Absolute application of the "it's all fact" tact results in such bizarre things as Greg Cox's Khan novels, in which the Eugenics Wars go unnoticed by CNN, apparently, or Voyager's "One Small Step," in which the string-of-tin-cans Ares IV goes to Mars in 2032 (apparently sans whatever faster-than-sleeper ships' drive saw use as of 2018).

I don't subscribe to "TOS racism" ("bigotry" would be more accurate), but I disagree violently with the following:

>In the end, though, TOS should hold no special place over other Trek incarnations, and preceding works no special place over succeeding ones (or vice versa).

...in regards to what subsequent series say ABOUT TOS. Subsequent series are to be judged by the criteria generally applied to all sequels, whether done by the original creators or not: did they get it right? Which is to say, did they bother to do their homework in re: TOS, or did they just knock off a superficially similair but contradiction-full later incarnation/generation? Changing the "established universe" with intent is one thing; as viewers, we might like the changes or decry them, but we've no leg to stand on in saying, by definition, that change should not occur. But changing the universe by incompetence ("faster than light, no left or right" -- "Voyager") is quite another.
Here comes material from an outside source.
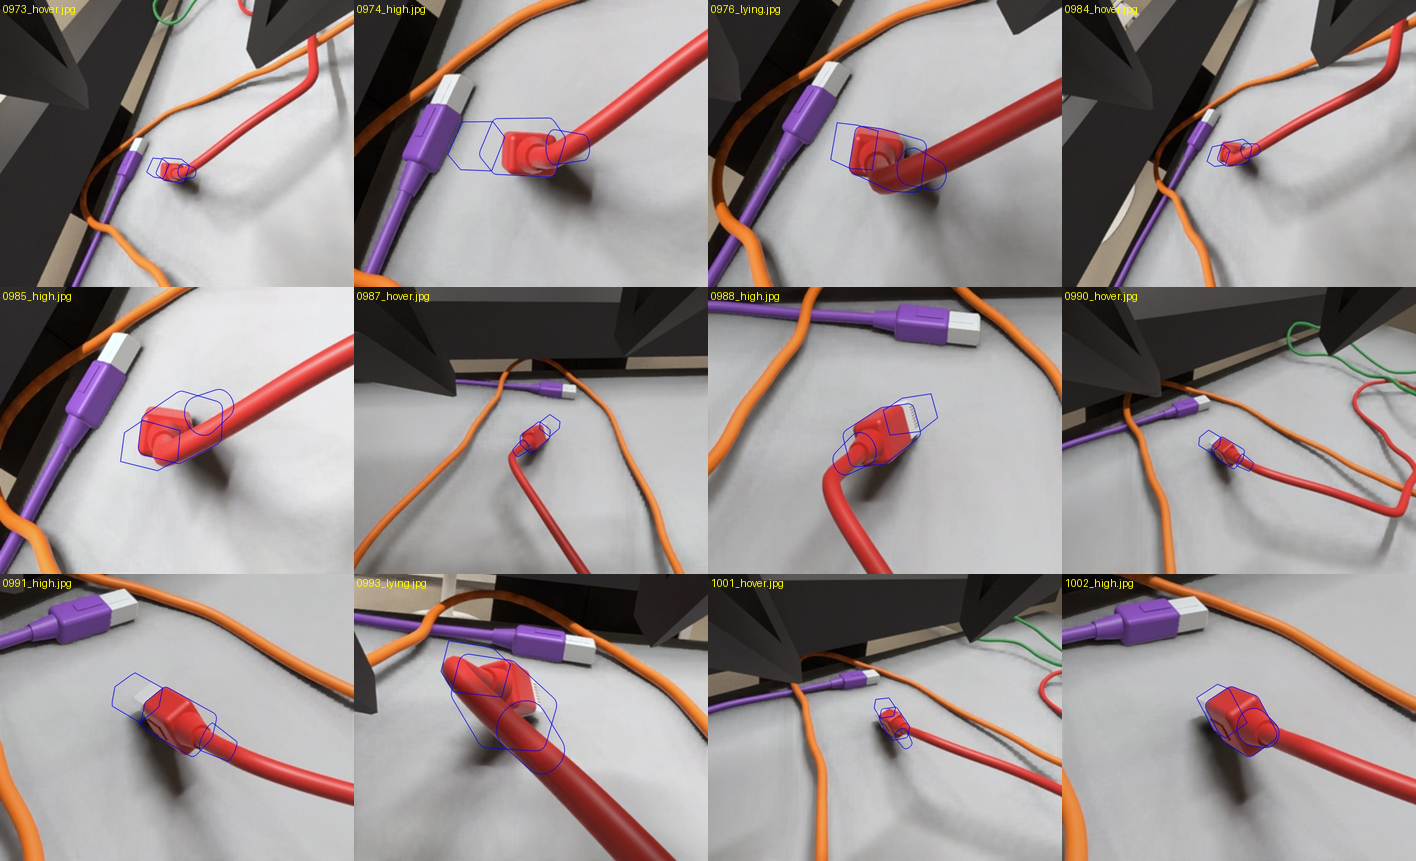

I'm not saying it's not our "job" to try and reconcile such with TOS, each other, or whatnot. I'm simply saying we should acknowledge the origin of some of what we're trying to reconcile ("Kirk's form of warp drive allowed turning and banking at warp, but subsequent warp drives didn't; that deficiency was made up for by [some other damn thing]").
 
Also objectionable to me personally are the post-TOS efforts to drag TOS-near-future-history kicking and screaming into our timeline.

On this, I could have your babies. (No, not for breakfast!) Such efforts do a grave disservice to what was so unique and endearing about TOS: a future established from the 1960s standpoint.

Luckily, most (if not all) of this forcible updating has happened outside onscreen canon. Khan still hails from our past, save for one odd phrase that was spoken by a high-ranking guest star whom none of our heroes would have been in a position to correct even if he made a blatant slip of the tongue... Our probes still flew to the stars nine years ago, our artificial gravity still was mastered two decades ago. And modern Trek shamelessly continues to offer us this delightfully alternate past, with Vulcans visiting us in 1957 and Ferengi in 1947, and with World War III, First Contact and, for all we know, the four Kzinti wars looming ahead for the majority of today's audiences to witness.

"faster than light, no left or right" -- "Voyager"

...Which is exactly what one would expect to be "the first thing they teach you" at the Academy. Much like "don't touch the throttle until you have learned what to do, just mind the stick and the pedals" or "when on ice, no turning of the wheel and no flooring of gas or brakes" - things you first learn and then unlearn. It's not always quite as fatally stupid as it might first sound. :p

Timo Saloniemi
 
Come one, the next generation technical manual has a good description of what the impulse drive is. It is nothing more than a fusion rocket with warp coils. These warp coils create a low level distortion of space, thereby, presumably, reducing the mass of the ship.
 
That description doesn't really match the facts, though. Impulse engines are at the wrong place to be rocket nozzles. We never hear of impulse engines spewing out anything that would blast out like a rocket jet; instead, they fart out plasma like a tailpipe. There's the whole reversing and maneuvering thing. There's the defiance of the rocket equation, the insufficient propellant mass. And there are the numerous ships that move at sublight without the benefit of anything that might be a rocket nozzle.

A mini-warp drive with a tailpipe would be a better match for what we see than a maxi-rocket in almost every sense.